New York is not my country. I do not feel comfortable there, I do not really enjoy my visits, which are therefore rare. But I can see why my mother likes it, its gritty, human reality of it, its glamor and complexity and energy, the street vendors and buskers like lianas on the great trucks of economy, a human upon human rainforest diversity greened by plane trees and ailanthus and the young white oaks of Ground Zero and a pigeon in Battery Park looked up at me in sudden surprise that I'd noticed it. It took two steps back and thought about me and I held its eye and thought about you.

Garrison Keilor likes New York City. It is a cultured and fascinating place for him and he describes the place as he sees it, a home of sorts for him, for part of him, while the other part still live on the prairie, he makes himself a conduits between these two lives, these two world, makes himself the contrasting dot on each half of the Yin Yang symbol every week, his stories now and then rising to the stature of secular homilies.

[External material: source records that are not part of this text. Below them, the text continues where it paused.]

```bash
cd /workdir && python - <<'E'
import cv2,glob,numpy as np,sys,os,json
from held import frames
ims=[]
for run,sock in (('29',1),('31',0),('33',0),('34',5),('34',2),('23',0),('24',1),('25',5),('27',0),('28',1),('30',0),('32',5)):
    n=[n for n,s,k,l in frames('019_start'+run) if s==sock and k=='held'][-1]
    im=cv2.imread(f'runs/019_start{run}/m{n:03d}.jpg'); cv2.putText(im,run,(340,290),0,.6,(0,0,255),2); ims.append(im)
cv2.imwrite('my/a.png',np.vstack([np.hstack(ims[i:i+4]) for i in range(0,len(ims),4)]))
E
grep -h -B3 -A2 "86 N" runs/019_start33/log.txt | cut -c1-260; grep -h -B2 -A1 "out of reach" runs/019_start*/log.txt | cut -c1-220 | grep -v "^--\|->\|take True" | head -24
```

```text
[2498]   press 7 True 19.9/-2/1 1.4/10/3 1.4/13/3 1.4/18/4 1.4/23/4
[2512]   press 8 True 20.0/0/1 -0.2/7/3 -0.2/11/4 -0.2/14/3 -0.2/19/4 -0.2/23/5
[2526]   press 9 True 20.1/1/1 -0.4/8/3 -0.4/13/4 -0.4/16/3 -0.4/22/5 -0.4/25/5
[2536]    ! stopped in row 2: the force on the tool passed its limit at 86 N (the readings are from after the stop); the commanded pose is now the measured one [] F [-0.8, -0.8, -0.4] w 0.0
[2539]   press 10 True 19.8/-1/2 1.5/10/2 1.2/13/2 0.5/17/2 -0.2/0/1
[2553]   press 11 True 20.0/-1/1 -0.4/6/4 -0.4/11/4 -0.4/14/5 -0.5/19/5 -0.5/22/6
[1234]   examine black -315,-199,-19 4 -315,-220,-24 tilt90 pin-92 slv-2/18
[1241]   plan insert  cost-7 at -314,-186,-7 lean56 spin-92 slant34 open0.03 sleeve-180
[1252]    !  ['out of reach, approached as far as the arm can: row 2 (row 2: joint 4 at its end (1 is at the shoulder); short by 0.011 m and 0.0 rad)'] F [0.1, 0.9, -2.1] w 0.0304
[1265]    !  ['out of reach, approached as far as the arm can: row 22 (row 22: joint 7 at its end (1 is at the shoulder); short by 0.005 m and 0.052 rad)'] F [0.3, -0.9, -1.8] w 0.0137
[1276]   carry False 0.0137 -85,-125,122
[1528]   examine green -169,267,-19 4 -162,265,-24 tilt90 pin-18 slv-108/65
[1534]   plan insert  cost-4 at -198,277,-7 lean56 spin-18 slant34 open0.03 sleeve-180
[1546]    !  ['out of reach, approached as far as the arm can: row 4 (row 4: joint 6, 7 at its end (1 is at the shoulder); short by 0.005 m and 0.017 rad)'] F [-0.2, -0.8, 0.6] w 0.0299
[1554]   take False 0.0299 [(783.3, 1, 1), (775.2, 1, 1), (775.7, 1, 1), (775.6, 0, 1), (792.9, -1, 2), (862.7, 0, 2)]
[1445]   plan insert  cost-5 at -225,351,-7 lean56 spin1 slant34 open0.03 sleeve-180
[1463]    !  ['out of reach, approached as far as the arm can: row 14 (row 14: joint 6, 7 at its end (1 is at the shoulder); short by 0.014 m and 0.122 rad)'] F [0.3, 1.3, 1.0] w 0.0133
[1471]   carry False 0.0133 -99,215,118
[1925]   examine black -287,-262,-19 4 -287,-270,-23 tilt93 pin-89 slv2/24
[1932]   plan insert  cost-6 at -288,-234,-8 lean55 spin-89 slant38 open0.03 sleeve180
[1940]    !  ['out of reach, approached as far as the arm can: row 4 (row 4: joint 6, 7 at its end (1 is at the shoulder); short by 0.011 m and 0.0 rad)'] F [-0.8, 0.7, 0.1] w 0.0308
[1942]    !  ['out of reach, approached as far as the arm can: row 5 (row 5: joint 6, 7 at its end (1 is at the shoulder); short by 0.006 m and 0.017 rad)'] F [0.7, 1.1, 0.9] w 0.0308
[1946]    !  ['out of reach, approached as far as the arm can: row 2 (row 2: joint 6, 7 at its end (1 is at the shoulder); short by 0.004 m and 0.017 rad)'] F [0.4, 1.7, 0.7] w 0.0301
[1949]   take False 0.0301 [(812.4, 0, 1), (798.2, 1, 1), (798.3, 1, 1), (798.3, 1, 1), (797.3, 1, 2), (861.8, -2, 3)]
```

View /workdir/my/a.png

Watching the show was less of a big deal than I thought it would be; it was very much like listening to the show like normal, which is to say pretty darn good. Have you listened to it? You know those stringed notes and the introductory "from Minnesota Public Radio," that opens like a sonic curtain on the song that starts the show? You can hear that sitting in the audience, with those opening strings the show goes live and you get the thrill of knowing that if you yelled real loud your voice would go out to the nation.

Keilor is tall and awkward-looking and he wears red shoes always (or at least always when hosting the show). He is also an irrepressible flirt, which you can hear over the radio. What you cannot hear is that he stands too close to his female guests, stooping over them, invading their space, or at least he did so last week. The women slowly backed up and he advanced, the pair moving gradually across the stage as they spoke and he can't possibly know we can see him doing that, that we notice? Maybe he doesn't notice, and who is going to tell him? But never mind, this, his sonorous voice, has emerged from the dark of radio more often than not every week for all the weeks since that week in my childhood when we came across the show by accident while driving to dinner at a Vietnamese restaurant and my Dad and I let my mother go hungry until the show was over because we wouldn't get out of the car. I had forgotten that, and the story makes me want to buy my mother dinner in recompense, though she has come to love the show, too, this voice, this storyteller, who links time and space, the one thing that does not change as we go along.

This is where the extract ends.